Deep Learning vs Machine Learning
Deep learning vs machine learning is an interesting comparison but quite easy to understand even if both take advantage of big data equally today. Traditional machine learning applied feature engineering before modeling but this required expert knowledge, is time-consuming, and a often long manual process. In addition it requires often 90% of the time in application areas and is sometimes even problem-specific and domain-specific. Deep Learning in contrast enables feature learning promising a massive time advancement. More general information about deep learning can be obtained from our article deep learning. The following picture illustrates the summary of the approach using data, features, and the model itself as explanation.
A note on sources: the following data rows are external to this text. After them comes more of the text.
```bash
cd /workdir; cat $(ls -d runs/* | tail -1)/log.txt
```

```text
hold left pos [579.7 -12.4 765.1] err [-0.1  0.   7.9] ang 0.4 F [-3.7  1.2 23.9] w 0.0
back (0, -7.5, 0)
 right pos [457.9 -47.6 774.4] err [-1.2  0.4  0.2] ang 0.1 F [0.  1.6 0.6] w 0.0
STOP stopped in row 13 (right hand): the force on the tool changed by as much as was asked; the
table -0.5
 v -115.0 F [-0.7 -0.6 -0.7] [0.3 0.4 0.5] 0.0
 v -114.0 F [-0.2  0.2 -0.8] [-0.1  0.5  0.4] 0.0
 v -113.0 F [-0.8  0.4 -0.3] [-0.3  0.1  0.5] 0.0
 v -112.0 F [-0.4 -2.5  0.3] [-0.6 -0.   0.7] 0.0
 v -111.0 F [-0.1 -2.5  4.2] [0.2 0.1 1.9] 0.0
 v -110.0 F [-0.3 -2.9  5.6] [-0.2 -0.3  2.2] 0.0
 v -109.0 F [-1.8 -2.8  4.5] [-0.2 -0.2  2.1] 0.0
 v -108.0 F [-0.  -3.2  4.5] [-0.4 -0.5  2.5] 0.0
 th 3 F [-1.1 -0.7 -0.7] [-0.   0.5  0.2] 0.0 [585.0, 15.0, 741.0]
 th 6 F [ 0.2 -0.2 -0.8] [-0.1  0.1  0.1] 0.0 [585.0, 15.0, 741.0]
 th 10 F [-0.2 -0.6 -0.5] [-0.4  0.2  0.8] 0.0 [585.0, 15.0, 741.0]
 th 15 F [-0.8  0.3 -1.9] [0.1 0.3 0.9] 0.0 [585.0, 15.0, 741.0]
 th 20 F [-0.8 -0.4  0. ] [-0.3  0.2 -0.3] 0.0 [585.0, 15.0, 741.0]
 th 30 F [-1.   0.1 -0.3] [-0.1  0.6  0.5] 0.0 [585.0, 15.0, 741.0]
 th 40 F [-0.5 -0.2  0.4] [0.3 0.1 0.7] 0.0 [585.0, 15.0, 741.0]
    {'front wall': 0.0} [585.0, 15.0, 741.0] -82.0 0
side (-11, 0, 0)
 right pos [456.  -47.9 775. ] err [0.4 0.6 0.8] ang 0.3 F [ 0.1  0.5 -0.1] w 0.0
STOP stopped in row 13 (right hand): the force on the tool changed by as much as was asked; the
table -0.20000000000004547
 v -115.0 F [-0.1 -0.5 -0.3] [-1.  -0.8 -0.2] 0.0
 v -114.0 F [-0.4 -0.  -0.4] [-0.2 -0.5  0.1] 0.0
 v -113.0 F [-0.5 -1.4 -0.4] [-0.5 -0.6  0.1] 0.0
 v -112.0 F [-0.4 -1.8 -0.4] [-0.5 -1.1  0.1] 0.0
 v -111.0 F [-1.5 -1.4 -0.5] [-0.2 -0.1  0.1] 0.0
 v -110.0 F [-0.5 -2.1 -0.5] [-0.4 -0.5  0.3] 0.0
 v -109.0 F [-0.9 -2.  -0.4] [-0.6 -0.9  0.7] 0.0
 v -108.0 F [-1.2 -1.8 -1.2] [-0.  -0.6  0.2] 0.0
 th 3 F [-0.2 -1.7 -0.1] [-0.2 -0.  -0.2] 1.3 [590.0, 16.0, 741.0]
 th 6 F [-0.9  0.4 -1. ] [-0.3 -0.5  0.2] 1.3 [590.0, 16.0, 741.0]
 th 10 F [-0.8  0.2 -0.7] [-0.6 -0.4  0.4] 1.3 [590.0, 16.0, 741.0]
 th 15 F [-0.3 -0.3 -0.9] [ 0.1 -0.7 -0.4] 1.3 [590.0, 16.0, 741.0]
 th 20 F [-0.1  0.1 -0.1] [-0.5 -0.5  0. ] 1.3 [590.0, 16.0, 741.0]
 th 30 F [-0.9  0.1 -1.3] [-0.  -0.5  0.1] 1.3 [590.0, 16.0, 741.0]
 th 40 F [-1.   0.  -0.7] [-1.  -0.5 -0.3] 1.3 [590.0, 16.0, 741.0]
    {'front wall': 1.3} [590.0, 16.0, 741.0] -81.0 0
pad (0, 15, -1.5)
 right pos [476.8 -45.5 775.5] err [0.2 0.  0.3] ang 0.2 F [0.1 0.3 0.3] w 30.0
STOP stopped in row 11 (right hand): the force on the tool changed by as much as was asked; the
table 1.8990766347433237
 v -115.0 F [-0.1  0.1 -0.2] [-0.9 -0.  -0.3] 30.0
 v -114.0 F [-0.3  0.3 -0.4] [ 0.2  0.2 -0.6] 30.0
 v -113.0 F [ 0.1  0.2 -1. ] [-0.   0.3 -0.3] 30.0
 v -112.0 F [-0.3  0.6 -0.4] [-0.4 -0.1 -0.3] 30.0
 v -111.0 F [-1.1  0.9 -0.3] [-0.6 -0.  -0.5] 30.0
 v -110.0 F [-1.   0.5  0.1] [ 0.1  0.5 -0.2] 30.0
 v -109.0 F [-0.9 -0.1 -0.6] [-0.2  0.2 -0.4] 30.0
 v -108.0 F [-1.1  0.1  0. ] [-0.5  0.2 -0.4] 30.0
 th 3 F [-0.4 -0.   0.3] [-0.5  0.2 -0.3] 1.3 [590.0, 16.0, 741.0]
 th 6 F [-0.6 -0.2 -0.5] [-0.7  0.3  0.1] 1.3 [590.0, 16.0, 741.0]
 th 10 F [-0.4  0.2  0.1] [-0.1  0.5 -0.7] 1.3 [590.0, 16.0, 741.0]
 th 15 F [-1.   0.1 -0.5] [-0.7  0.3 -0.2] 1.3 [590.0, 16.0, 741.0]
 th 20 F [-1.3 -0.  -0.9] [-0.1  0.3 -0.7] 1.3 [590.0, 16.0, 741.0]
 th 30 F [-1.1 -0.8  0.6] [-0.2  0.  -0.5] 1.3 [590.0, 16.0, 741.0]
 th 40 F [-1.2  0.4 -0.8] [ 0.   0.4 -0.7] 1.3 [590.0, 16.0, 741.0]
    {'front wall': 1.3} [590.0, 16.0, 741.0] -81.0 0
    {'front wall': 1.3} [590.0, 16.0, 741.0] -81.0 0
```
In order to provide an example consider huge set of images with cars. The algorithms learn the inherent structure of cars by performing feature learning. Feature learning in this case can refer to learn the feature of round tyres that typically cars have. Hence, compared to other machine learning algorithms were features are engineered beforehand, the deep learning algorithm learn various features automatically. This in turn leads to another difference related to the quantity of datasets. Deep learning algorithms take advantage of large quantities of datasets and can truly benefit from big data. In traditional machine learning data was rather often reduced or transformed into features that are much lower in size, dimension, or sample quantity. The reasoning behind this was also often the problem of having to little computational time or that more data is not always better data due to noise and other factors.